Sex and gender have a lot of crossover, but they don't line up 100%. There have been numerous studies that indicate that gender and sex are not the same thing. To what extent the former affects the latter is an important question, and one worthy of study, but there is strong scientific evidence that the brains of transgender individuals generally have more in common with the gender they identify with than the sex that is on their birth certificate, or whatever they've got going on downstairs.
(It's important to note that this post is generally going to discuss trans issues from a binary perspective, male or female. There are also individuals that feel as though they don't fit into either of these groups, and are usually described as 'non-binary'. In several countries, such gender identities are legally recognised, and several non-western cultures have had the concept of a third gender since time immemorial. This is not, despite what people might have you believe, an entirely new concept.)
Rowling's Response
After receiving a lot of pushback about this, Rowling tweeted:



Now, if you conflate sex and gender and don't draw a line between them -- as is common in the TERF movement, then what Rowling says seems to make at least some sense; if you don't draw any lines about sex, how can you meaningfully discuss things like 'same-sex relationships' as being distinct from straight relationships? How can one struggle be different from another? (I didn't say it made a lot of sense, but still; there's at least a veneer there.) Additionally, there are issues that are related to sex and not gender; transwomen, for example, generally don't need to be concerned with ovulation, menstruation and getting pregnant.
The problem is that it completely breaks down if you view sex and gender as distinct definitions with a crossover. No one's saying 'sex isn't real'; they're just saying that sex isn't important in this particular instance. (This is important because you can see a shift in the terminology over the past fifty or so years; 'transgender' is now massively preferred in the community to 'transsexual'.) When Rowling says 'my life has been shaped by being female' and 'I do not believe it’s hateful to say so', what she's really saying is that her life has been shaped by her female sex and her female gender, but she's refusing that same category to other female-gendered individuals (such as trans women), and lumping people who are not female-gendered but chromosomally XX (NB individuals and trans men) in the same category as her by virtue of their genetics. (For example, not many people are going to see these guys in a relationship with a femme-presenting woman and treat them as though they're in a lesbian relationship, nor would they see them in a relationship with a male-presenting individual and call them 'straight' just because of their chromosomes.)
Why do people even care?
For a lot of people, Harry Potter was a formative part of their childhood.
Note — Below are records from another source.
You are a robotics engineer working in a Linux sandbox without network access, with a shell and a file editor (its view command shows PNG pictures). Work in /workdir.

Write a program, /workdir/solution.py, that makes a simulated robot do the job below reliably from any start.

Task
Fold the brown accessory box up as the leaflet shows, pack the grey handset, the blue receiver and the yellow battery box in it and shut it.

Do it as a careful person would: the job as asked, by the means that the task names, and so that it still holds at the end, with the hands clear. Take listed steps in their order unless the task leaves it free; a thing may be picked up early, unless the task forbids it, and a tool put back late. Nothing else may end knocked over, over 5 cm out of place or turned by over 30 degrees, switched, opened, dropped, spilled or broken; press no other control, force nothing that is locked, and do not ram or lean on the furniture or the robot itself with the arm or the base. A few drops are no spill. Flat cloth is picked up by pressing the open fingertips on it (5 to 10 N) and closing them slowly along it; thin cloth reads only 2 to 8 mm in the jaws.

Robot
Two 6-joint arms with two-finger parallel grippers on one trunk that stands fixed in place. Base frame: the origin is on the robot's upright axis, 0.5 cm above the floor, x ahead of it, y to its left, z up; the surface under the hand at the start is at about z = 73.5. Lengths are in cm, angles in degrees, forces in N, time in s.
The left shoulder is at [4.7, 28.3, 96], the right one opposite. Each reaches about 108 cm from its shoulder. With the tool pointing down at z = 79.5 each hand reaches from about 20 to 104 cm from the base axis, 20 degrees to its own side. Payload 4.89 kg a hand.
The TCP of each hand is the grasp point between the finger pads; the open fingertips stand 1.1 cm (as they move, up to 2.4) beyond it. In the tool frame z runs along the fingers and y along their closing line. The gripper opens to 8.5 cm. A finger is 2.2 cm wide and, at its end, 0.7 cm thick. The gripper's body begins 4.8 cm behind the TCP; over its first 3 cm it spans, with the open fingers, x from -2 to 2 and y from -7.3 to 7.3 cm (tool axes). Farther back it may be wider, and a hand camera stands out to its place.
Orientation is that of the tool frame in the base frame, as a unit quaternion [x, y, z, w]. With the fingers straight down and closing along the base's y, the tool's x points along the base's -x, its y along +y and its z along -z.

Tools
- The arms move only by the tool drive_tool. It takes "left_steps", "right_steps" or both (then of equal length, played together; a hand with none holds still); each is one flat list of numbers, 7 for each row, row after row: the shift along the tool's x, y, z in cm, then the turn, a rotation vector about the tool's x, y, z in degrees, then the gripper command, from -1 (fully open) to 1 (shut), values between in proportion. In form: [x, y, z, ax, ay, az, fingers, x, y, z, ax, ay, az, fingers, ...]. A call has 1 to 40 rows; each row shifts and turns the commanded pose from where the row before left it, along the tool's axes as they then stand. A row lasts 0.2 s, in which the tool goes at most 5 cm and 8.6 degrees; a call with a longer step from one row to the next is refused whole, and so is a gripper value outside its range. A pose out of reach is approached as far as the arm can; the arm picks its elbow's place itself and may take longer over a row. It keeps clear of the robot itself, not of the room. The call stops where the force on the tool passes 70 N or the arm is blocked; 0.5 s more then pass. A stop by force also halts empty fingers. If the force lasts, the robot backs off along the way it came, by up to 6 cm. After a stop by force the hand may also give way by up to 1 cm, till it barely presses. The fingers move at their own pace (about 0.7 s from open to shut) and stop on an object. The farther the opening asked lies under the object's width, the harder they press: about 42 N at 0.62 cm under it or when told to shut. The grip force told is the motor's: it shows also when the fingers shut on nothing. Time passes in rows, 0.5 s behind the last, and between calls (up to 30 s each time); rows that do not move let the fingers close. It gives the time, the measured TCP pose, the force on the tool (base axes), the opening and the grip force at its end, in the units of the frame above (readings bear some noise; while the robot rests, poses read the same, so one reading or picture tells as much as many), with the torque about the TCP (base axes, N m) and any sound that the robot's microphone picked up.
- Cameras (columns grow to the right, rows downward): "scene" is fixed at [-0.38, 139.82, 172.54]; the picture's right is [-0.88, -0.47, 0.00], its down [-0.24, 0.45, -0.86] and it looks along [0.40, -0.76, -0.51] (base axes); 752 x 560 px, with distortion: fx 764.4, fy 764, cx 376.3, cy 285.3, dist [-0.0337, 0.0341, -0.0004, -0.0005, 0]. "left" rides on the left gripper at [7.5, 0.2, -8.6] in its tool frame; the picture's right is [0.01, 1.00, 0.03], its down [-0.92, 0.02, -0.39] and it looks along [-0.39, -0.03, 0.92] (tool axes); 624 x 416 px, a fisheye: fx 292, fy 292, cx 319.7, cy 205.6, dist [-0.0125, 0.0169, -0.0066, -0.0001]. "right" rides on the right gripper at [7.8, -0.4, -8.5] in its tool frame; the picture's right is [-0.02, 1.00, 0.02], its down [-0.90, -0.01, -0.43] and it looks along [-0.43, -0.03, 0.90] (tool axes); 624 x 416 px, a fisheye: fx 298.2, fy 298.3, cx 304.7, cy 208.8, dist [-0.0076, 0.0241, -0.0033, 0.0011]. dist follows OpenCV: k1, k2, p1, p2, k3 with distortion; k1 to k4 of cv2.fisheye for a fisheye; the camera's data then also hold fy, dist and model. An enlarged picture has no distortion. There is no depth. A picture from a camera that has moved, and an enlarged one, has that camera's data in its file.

Fundamentally, it had somewhat of a progressive stance as a series of books -- 'blood purity' is bad, anyone can be a hero, acceptance of people is important -- but in the years since the last book came out Rowling's views have been shown to be considerably less than progressive in a couple of ways. (There are also arguments that the books aren't particularly accepting of minorities, but that's... really a question for another time.)
The cohort that grew up with Harry Potter are more likely than older generations to accept trans issues as significant and meaningful; acceptance of trans issues is correlated with age (among other things); the younger you are, the more likely you are to have a favourable view of trans rights and trans equality. Now they're collectively seeing that the person who wrote a book that was important to them growing up may have views that do not align with -- and in some ways stand in direct opposition to -- other views on social equality that they hold deeply.
A Note on Gold
This is one of those posts that occasionally takes off and gets gilded. Please don't. I've got something like eighteen years of Reddit Premium at this point, so I get absolutely zero benefit out of it.
If you have Reddit Coins that you'd want to spend on this post, I'd appreciate it if you'd instead use them to highlight other posts that emphasise trans rights or the access to sanitary products to all people who need them. If you wanted to spend actual money on this post, please consider instead donating to an organisation like Freedom4Girls which works to eliminate period poverty around the world for everyone who menstruates, no matter their gender identity.

[/s]


https://en.wikipedia.org/wiki/Weasel_word

I shall have a read today, cheers!
 
A pretty comprehensive summation of many of the instances of Rowlings run-ins with the trans community. However I see it is missing at least one case of liking a transphobic comment ( that Rowling later claimed to have accidently clicked on) and it doesn't mention the representation issue with one of her characters in one of her books (google outoftheloop rowling if you need the link because redcafe hates it):

J. K. Rowling (author of the Harry Potter book series) has... somewhat of a history of statements that have been construed as being anti-trans (and promoting people whose statements are definitely anti-trans). In this particular case, she tweeted in response to a specific article entitled Opinion: Creating a more equal post-COVID-19 world for people who menstruate:


Now, quite aside from the trans issue -- which we'll be getting to in a sec -- there are plenty of issues with what she said. If her objection is to them replacing the phrase 'People who menstruate' with 'women', the article was specifically about the provision of sanitary and menstrual supplies around the globe; if her objection is to them using the word 'people' instead of 'women', there are plenty of cis-females who we wouldn't count as 'women'. (Menstruation normally starts at around age twelve, and it's not unusual to be as early as ten -- not a 'woman' by any reasonable definition.) For a lot of people, then, it feels like Rowling went out of her way to make a transphobic shot at an article that made the barest effort to include non-cis women. (Quite literally the only reference to non-cis women in the article is the following line: 'An estimated 1.8 billion girls, women, and gender non-binary persons menstruate, and this has not stopped because of the pandemic.' That's it. This is not an article that's doing its best to wade into the trans debate, and it's very much been dragged there.)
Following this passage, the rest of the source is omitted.